Potage de testicules de chevreau, délices d'épluchures, crabe de Patagonie ou spécialités tribales de Bornéo : le livre de cuisine, secteur de l'édition en pleine expansion, déborde d'imagination pour faire découvrir, mijoter et déguster les trésors culinaires de la planète.
Ce succès mondial s'est traduit par "une croissance moyenne de 2 et 5% en Europe et de 30% en Chine depuis 10 ans", se réjouit Edouard Cointreau, descendant de Rabelais et fondateur du Festival international du livre culinaire dont la troisième édition se tient jusqu'à dimanche au 104 à Paris.
En France, la production annuelle est passée en dix ans de 816 à 1.838 titres, enregistrant une progression de 5% en 2011 et, si l'on se fie à la diversité des auteurs et à leurs approches éclectiques de la cuisine, les descendants de Ginette Mathiot ont de beaux jours devant eux.
Et c'est partout pareil, ajoute M. Cointreau, en désignant un nouvel espace d'exposition où sont présentés les ouvrages culinaires de 135 pays et notamment ceux d'Amérique latine, venue en force. "Du Paraguay au Venezuela ou au Chili, en passant par le Bénin, le Togo, la Grande-Bretagne, l'Allemagne ou la Chine, invitée d'honneur du salon, il n'y a pas de limite", ajoute-t-il.
C'est un livre chilien sur la cuisine de Patagonie qui a remporté le prix du meilleur livre de cuisine étranger (Patagonia Cuisine). "Comme l'odeur d'une Patagonie originelle", dit à l'AFP l'auteur, Francisco Fantinti Jarpa, également directeur de la jeune maison d'édition Gourmet Patagonia.
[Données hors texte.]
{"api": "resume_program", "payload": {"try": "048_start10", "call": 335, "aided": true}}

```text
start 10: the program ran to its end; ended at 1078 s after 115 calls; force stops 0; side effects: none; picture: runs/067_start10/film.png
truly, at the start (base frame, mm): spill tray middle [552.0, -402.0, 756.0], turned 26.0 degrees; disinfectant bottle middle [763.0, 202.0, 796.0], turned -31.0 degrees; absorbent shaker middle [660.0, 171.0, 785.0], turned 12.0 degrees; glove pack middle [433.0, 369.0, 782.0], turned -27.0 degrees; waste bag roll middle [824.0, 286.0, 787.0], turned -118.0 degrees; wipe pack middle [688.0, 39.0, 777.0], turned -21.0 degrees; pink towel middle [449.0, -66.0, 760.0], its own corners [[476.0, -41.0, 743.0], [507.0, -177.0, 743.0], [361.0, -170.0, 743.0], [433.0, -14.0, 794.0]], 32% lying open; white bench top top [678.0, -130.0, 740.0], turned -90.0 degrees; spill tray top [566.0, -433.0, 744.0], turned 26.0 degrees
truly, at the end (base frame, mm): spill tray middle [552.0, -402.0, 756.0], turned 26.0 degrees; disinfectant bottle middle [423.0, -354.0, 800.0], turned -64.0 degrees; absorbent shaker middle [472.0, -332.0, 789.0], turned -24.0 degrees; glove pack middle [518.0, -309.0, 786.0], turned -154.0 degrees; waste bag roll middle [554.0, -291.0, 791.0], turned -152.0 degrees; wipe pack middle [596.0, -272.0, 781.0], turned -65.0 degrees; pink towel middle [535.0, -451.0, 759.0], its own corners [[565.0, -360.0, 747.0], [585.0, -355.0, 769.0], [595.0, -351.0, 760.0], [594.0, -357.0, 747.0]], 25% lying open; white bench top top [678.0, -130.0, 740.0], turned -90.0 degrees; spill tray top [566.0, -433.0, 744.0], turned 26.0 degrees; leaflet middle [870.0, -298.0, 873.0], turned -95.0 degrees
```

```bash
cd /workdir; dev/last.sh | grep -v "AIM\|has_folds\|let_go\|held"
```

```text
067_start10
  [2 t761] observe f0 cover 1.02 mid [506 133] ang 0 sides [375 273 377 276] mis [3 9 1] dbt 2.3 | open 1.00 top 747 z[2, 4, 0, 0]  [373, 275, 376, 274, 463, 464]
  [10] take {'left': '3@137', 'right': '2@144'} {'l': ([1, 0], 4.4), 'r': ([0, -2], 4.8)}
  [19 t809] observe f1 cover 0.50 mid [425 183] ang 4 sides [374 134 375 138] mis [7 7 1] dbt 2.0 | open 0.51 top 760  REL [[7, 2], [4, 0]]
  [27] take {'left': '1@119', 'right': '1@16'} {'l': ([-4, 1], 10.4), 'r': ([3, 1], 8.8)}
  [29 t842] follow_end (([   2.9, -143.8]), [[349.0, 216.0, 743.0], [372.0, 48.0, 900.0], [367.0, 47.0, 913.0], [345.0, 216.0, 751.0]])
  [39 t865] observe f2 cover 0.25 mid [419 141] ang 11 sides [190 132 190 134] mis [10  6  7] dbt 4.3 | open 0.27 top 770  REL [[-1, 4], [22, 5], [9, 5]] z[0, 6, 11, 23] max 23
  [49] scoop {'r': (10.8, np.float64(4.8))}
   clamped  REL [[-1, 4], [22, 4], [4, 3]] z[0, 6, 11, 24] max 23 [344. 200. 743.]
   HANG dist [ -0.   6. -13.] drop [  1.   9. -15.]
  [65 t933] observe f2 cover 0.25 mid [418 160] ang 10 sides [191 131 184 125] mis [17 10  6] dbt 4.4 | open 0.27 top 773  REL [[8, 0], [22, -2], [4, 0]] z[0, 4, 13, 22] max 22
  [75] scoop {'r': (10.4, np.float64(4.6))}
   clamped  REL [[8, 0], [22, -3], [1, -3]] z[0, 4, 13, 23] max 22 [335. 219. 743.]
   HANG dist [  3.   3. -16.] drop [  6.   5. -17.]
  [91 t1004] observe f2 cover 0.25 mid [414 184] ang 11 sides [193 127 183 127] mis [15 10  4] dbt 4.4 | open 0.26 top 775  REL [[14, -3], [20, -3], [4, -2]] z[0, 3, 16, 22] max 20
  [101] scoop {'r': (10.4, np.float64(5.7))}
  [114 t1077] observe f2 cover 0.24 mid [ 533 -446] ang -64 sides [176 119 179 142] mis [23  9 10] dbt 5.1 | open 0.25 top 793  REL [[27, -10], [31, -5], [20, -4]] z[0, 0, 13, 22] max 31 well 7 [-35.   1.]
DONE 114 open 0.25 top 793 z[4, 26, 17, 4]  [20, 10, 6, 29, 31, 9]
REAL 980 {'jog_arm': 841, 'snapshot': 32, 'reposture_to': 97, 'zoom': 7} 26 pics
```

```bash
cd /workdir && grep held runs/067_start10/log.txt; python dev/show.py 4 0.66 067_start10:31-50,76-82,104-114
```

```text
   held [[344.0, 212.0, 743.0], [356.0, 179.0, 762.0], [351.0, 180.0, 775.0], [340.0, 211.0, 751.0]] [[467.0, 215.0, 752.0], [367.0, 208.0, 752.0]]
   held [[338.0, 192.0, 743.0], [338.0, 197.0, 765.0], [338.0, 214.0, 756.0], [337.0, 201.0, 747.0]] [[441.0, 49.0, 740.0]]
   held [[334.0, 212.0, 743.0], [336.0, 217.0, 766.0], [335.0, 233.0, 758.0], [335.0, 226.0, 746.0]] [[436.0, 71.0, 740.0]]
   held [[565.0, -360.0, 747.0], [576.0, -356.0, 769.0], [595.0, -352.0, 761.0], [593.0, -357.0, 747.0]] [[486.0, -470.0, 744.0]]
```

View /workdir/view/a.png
On y découvre notamment les mets favoris de "pêcheurs en kayak" : les crabes, le poisson fumé au bois de cyprès et des coquilles Saint-Jacques d'eau douce au miel d'Ulmo, arbre ancestral du Chili.
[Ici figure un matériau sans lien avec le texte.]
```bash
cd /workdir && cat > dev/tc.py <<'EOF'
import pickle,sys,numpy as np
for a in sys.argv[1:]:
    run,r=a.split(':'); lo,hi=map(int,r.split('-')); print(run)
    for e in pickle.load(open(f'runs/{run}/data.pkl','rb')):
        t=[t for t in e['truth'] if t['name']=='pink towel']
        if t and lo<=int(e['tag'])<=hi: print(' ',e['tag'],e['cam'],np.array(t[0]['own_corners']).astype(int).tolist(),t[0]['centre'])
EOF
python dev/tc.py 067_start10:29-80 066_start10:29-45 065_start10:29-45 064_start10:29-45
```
"C'est un voyage qui parle d'une partie de la planète qui n'est pas polluée, on associe les aliments et la géographie, la nature. Cela envoie à un mode de vie communautaire ancien, solidaire et écologique, dont rêvent nombre de gens", ajoute-t-il.
"Couilles au nid"
En Malaisie, le chef Wan, star en son pays, réinvente les recettes des coupeurs de têtes de Bornéo, "rendang" (boeuf au curry), "satay" (brochettes), nasi lemak (riz crémeux) et autres merveilles à base de coco râpé ou de feuilles de citronnelle.
Les auteurs sont soutenus par d'audacieux éditeurs à l'instar de Sabine Bucquet-Grenet, directrice des éditions de l'Epure, dont les petits recueils culinaires, façon cahiers d'écolier, autour d'un seul ingrédient (courgette, pain sec, araignée de mer...) ont fait la réputation.
L'éditrice dit adorer "jongler avec les aliments, la littérature et l'humour". Après les "épluchures", écrit par une cuisinière lyonnaise, elle n'a pas hésité à publier "Testicules" de Blandine Vié. "Ma grande fierté c'est d'avoir signé avec un éditeur anglais", dit-elle.
"Couilles au nid", "petit potage de testicules de chevreau", "animelles sautées en persillade", "rognons blancs pochés aux épices douces"....Outre d'innombrables recettes, anecdotes historiques et littéraires, on découvre que les précieuses parties du coq, du taureau ou du poulain firent les délices de la cour de Louis XV, un hors d'oeuvre réputé de la cuisine bourgeoise du XIXe et continuent de ravir les papilles, surtout "en paires".
"Excellent !", commente Tom Jaine de Prospect Books qui a édité le livre en anglais (Balls in cooking and culture), en expliquant que "la traduction de certains mots d'argot tirés des +San Antonio+ a été délicate".
Du héros de Frédéric Dard aux truands siciliens il n'y a qu'un pas, qu'Agnès Viénot a franchi en publiant "A table avec la mafia", livre de recettes italiennes inspirées de la saga des Corleone de Francis Ford Coppola.